How websites store data
When you create an account on a website, the website stores your registration details on it’s SQL databases. Very few people, even within the company/website have direct access to the databases.
Those who don’t know about hashing may wonder how does the website check if you are typing the correct password during login, if the site itself doesn’t know you password. Well, to understand that, you must understand what hashing is. You can read it up on wikipedia for a technical idea, but I’ll (grossly over-)simplify it for you.
Let’s say your password is “pass”, and there’s a hashing function f(x). Then,
f(“pass”) = d@A2qAawqq21109 (say).
Going the forward way is quite simple. On the other hand, figuring out the plain-text password from the hash (d@A2qAawqq21109) is almost impossible.
So, when you create an account and you type the password as “pass”, d@A2qAawqq21109 is stored in the database.When you login and type password as “pass”, the server hashes it, and it becomes “d@A2qAawqq21109”, which is matched with the SQL database. If you typed out some other password, say “ssap”, then the hash generated would be different, and you won’t be able to log in. Note that while the hashing function gives different outputs for most strings, every once in a while, there may be collisions (two strings may have the same hash). This is very very very rare, and shouldn’t be of any concern to us.
Forgot Your Password – Ever wondered why almost all websites give you a new password when you forget your old one, instead of just telling you your password. Well, now you know, it turns out that they themselves don’t know your password, and hence can’t tell you. When they offer you a chance to change your password, they just change the corresponding hash in their tables, and now your new password works.
How hashes are cracked – I wrote earlier that hash functions are easy to go one way, but almost impossible to go the other. The task of going the other way can be accomplished by bruteforce method.
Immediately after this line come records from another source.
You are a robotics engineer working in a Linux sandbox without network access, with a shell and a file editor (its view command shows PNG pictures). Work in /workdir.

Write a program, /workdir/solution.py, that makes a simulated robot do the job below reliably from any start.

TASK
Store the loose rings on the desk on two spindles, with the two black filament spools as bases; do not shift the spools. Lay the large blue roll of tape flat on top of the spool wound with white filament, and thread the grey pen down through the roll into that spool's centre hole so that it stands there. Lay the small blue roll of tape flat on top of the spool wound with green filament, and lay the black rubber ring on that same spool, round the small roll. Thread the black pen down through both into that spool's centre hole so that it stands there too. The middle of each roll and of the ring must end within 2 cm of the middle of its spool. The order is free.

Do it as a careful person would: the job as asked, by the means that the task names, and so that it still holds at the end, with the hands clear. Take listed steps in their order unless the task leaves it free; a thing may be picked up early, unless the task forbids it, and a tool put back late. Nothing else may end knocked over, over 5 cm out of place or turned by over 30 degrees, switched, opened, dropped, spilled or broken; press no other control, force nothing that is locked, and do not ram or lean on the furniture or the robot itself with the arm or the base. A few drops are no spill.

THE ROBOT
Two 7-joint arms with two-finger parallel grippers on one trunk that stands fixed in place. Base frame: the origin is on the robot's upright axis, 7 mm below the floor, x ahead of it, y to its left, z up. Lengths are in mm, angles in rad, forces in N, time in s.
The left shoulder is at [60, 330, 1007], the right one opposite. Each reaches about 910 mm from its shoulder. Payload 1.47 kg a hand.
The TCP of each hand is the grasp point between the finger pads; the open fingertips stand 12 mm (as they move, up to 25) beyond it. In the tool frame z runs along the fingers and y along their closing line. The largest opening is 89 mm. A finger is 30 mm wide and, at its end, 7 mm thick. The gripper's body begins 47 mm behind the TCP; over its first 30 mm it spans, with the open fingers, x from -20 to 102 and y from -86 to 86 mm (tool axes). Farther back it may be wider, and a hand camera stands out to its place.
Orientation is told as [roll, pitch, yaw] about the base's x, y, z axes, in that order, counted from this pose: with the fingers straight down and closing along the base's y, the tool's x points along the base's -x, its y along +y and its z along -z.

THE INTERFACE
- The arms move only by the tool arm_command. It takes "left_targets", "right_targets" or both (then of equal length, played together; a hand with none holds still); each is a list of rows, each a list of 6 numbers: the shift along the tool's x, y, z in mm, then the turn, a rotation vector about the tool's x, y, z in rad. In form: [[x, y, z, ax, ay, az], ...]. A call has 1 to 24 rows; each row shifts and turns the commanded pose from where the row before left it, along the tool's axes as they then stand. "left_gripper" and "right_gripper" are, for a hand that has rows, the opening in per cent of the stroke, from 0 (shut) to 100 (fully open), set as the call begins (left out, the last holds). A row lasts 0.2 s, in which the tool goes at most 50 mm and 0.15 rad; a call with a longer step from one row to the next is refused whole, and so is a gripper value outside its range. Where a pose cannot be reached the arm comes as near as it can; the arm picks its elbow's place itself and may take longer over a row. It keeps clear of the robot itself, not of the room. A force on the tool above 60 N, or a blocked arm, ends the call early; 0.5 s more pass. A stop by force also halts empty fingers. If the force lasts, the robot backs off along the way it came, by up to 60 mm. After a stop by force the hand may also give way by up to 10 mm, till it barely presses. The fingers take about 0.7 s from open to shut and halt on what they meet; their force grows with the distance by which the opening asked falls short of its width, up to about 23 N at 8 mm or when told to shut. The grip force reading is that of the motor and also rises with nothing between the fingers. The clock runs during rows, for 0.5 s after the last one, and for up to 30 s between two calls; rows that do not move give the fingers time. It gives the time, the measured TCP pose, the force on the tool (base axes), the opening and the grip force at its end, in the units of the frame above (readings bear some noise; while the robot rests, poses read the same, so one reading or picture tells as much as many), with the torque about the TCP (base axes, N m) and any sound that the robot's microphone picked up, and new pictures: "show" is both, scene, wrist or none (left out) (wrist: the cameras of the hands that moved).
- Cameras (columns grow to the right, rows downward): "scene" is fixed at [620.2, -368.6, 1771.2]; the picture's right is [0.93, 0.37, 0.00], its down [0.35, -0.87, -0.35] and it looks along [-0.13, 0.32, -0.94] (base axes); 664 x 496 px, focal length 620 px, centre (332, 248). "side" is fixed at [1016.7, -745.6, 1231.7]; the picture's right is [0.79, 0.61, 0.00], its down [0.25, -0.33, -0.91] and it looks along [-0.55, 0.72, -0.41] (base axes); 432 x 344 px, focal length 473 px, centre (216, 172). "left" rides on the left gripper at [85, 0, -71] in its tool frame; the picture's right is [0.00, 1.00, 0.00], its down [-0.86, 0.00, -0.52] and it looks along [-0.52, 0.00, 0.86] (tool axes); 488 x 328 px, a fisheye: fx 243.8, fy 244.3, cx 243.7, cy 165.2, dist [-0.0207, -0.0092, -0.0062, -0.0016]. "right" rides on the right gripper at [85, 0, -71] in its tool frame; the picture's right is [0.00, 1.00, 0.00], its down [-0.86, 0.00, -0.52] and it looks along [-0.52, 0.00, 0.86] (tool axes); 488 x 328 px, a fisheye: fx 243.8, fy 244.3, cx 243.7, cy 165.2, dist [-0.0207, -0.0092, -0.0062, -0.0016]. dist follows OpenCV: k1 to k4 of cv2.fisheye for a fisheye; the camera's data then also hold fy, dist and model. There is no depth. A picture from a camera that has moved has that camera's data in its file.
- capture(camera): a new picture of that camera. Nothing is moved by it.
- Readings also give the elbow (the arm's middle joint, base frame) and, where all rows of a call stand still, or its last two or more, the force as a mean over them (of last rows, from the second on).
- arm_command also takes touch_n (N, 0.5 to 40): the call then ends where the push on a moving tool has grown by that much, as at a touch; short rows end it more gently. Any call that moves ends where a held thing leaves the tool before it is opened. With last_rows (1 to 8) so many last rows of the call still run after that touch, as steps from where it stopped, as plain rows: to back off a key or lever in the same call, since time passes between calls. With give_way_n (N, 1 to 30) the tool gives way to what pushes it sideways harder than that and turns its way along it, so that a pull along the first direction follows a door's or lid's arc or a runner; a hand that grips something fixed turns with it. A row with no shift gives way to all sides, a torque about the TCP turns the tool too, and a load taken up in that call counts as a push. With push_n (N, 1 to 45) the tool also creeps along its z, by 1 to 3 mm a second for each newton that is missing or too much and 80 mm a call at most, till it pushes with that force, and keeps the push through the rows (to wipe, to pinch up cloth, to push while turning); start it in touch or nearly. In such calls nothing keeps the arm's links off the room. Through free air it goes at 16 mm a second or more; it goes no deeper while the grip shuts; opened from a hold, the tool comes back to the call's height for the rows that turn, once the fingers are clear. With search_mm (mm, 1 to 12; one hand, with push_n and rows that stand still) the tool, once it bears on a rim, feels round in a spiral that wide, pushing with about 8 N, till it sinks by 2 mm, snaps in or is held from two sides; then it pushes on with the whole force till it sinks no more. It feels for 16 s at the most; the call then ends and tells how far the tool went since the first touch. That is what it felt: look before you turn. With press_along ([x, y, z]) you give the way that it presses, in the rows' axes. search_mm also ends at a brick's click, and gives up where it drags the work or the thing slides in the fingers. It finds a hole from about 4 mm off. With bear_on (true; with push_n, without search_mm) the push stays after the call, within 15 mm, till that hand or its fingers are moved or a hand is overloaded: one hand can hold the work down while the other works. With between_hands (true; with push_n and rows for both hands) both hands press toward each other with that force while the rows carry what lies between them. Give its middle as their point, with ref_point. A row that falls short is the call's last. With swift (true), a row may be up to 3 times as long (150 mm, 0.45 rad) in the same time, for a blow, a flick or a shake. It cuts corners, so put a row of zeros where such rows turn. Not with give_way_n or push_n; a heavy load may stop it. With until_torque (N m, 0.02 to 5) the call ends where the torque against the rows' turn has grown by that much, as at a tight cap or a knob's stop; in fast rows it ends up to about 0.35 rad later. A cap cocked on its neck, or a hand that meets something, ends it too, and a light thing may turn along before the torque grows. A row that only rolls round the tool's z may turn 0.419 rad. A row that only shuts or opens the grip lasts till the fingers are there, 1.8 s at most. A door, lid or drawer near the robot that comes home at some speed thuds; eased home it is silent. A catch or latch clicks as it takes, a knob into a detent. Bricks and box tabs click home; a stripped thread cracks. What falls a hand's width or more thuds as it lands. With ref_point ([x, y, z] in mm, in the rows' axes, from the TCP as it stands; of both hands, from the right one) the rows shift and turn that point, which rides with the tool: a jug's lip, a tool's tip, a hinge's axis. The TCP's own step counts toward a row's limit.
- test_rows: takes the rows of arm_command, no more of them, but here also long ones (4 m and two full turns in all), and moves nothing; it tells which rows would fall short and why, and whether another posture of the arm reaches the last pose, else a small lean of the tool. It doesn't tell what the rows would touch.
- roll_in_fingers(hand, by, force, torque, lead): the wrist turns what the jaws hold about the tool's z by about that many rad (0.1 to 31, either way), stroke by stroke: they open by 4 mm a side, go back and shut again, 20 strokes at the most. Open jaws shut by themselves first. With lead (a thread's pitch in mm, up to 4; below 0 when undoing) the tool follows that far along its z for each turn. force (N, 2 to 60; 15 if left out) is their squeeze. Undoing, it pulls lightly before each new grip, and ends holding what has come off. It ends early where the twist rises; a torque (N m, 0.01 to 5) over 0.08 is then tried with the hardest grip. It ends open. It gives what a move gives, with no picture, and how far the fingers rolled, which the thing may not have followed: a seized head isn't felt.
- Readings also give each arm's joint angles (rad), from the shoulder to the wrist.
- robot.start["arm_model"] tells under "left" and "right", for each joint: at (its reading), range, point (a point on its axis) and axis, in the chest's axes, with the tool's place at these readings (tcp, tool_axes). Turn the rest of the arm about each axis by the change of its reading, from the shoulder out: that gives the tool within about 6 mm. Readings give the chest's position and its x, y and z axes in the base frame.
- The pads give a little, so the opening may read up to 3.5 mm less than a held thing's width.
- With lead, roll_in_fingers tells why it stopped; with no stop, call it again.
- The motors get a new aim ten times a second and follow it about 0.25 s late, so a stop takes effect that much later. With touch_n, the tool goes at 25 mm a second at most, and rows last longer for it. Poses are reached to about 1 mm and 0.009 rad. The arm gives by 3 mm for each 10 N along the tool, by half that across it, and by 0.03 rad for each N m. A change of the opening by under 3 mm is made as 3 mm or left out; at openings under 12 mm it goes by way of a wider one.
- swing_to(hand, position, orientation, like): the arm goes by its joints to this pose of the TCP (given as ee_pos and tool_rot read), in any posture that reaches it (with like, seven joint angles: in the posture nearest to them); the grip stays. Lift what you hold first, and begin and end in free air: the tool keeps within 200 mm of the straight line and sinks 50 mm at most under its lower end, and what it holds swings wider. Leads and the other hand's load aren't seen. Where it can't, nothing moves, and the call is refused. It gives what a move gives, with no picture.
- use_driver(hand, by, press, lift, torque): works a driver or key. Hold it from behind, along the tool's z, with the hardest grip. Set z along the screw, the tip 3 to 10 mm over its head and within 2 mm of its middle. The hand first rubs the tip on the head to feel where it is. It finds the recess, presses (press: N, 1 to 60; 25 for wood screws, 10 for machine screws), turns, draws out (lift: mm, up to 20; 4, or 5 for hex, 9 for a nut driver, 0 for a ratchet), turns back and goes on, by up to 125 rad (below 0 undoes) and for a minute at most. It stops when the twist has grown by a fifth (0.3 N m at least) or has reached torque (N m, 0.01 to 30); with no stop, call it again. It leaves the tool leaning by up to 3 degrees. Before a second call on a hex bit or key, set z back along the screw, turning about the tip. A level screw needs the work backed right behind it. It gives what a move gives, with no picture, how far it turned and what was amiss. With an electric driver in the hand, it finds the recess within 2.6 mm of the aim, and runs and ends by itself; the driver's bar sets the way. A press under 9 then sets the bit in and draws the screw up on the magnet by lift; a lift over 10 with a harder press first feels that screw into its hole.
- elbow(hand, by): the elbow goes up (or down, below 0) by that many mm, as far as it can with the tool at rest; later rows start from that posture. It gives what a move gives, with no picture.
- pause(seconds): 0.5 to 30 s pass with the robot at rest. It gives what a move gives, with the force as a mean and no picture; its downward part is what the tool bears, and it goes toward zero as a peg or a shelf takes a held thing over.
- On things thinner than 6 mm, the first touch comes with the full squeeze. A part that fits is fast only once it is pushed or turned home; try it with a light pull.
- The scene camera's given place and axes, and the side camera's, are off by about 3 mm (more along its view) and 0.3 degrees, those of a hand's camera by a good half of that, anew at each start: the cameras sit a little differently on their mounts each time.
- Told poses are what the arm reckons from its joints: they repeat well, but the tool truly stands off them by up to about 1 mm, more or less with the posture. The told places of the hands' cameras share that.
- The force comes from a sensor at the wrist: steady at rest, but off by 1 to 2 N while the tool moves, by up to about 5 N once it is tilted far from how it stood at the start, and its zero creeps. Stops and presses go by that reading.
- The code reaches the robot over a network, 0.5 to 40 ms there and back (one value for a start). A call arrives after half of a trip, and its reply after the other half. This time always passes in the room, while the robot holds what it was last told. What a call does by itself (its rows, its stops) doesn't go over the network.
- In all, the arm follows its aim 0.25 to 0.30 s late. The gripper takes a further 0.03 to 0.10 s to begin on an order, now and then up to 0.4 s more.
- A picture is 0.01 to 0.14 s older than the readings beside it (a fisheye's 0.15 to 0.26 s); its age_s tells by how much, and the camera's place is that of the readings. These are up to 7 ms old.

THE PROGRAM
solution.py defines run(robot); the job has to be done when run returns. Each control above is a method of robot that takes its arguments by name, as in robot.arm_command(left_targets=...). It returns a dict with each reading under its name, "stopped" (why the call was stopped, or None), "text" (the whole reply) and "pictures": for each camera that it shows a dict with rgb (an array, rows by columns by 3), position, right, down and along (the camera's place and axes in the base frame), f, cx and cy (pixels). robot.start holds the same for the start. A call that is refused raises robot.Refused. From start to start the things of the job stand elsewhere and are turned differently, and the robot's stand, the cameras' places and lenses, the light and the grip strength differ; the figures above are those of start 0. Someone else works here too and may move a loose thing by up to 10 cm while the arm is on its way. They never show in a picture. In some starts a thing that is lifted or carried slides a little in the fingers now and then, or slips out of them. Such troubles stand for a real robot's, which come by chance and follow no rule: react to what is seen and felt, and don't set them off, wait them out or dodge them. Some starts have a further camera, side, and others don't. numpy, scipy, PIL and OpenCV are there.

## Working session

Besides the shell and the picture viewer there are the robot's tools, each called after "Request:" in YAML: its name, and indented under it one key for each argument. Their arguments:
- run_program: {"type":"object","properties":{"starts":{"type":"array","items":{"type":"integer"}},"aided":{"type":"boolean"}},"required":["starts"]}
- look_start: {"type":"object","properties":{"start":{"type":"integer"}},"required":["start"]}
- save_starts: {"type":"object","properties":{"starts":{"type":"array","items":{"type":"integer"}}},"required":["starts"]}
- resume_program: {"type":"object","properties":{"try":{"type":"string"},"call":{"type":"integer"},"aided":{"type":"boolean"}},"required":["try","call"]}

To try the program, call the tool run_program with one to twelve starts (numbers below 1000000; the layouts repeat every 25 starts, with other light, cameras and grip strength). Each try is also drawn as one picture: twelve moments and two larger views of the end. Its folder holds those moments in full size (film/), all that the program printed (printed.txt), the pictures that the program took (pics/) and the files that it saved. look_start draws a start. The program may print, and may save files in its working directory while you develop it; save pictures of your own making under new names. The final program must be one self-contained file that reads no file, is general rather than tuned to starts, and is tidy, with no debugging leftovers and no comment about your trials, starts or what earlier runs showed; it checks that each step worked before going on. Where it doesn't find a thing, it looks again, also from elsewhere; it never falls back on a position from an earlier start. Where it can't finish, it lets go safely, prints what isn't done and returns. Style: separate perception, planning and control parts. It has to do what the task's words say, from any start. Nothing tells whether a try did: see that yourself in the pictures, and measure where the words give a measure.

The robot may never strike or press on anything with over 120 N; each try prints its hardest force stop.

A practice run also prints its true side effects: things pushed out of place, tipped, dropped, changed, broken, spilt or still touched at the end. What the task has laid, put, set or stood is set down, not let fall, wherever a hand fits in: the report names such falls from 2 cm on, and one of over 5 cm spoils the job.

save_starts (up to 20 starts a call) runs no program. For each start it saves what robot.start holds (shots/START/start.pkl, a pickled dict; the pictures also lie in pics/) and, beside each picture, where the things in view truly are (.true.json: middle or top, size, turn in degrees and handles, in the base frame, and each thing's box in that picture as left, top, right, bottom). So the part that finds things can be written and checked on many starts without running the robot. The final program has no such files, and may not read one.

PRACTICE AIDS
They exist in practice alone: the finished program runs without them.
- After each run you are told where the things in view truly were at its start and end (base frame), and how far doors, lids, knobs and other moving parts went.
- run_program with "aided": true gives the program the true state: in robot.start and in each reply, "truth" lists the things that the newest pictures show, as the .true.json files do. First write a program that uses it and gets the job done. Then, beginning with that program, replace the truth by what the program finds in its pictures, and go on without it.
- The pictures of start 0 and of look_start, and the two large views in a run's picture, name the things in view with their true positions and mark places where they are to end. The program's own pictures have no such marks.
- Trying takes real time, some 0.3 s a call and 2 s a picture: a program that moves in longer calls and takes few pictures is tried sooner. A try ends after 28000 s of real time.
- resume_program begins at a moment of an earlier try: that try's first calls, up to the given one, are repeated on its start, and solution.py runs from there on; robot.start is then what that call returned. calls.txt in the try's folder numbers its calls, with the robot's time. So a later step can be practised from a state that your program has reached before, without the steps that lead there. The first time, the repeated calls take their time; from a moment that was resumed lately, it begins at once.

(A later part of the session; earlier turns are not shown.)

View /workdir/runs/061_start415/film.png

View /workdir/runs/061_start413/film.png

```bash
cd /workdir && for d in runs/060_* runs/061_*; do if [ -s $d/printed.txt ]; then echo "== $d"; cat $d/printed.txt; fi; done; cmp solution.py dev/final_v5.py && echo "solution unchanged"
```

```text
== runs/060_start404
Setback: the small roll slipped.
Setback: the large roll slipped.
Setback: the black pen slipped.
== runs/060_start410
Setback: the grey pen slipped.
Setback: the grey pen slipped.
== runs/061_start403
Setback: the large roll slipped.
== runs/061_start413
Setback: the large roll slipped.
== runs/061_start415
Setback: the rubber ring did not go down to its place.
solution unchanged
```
Basically, suppose someone had the password “pass”. Now, a hacker who only has access to the hashes can hash all the passwords in alphabetical order and then check which hash matches. (assume hacker knows password has length four and only alphabets).
He tries ‘aaaa’,’aaab’, ‘aaac’,……’aaba’, ‘aabb’ ,’aabc’,…..’aazz’ , ‘abaa’, ……………. ‘paaa’,’paab’,.. ,’pass’. When he tries ‘aaaa’, the hash is not d@A2qAawqq21109, it is something else. Till he reaches ‘pass’, he gets a hash which doesn’t match d@A2qAawqq21109. But for ‘pass’, the hash matches. So, the hacker now knows your password.
This isn’t even the worst part though. Some websites don’t hash your passwords, and store them in plain-text instead. If their database is leaked, the hacker has immediate access to millions of accounts on that website, plus possibly 10s of millions of accounts on other websites which use the same email/username – password combination.For example, 000webhost database had plain-text passwords, and it was leaked. I personally hosted a site there once, and my account was compromised as well.
Problem 1 : Suppose there’s an hashing scheme X. Under that scheme, “pass” becomes d@A2qAawqq21109. Now this is a very secure scheme and every website uses it. Now, there’a guy who has a lot of computational power and he computes the hashes of all possible letter combinations under the scheme X. Now, given a hashed value, he can simply lookup/search his table and see what password does it correspond to. He makes this table of word to hash available online. Now, it’s quite easy to get the passwords from a database dump.
Problem 2 : Alternatively, even if the scheme isn’t common, what one can do is that he can take a common password, say “password”, then hash it, and then search all the users in the 100 million users password dump and see if any hash matches. If it does, then that means that the given user has the password “password”. By using 1 million common password, he’ll probably get 10% of the users password among the 100 million users.
- The first problem where someone else pre-computed the password-hash table is solved, since now that person has to make password-salt-hash table (for every password and every salt combination, what’s the hash), which is going to be too many possible combinations. If there are 10 million possible passwords, and 10 million possible salts, there would be 100 million million combinations (I don’t even know what million million even is). If there are 10 common salts which are used very often, then the person can make a table with all the 10 million passwords hashed for the 10 common salts. Alternatively, the person can hash the 10 most common password with 10 million possible hashes. Thus, it’s important to have both strong passwords and random salts.
- The second problem is also kind of solved, since the person would have to solve the hash of common passwords with each salt in the table (note that he doesn’t have to do it for all 10 million combinations, only the ones present in the table). Again, not using easy generic password like “password”,”hello”, etc. would solve this issue.
Out of all the leaks so far, I had accounts in 4 of the leaks. My account was there in the Myspace leak, the LinkedIn leak, the dropbox leak, and the 000webhost leak. I had to change my password on multiple sites on multiple occasions.
I am compromised
If you find out that your account is indeed compromised, then I suggest you quickly change your password on all services that you use which have the same password. Better yet, change all your passwords. It’s good practice to keep changing your passwords regularly anyway. Also, if a website has the two step authentication feature, then it’s suggested that you use it.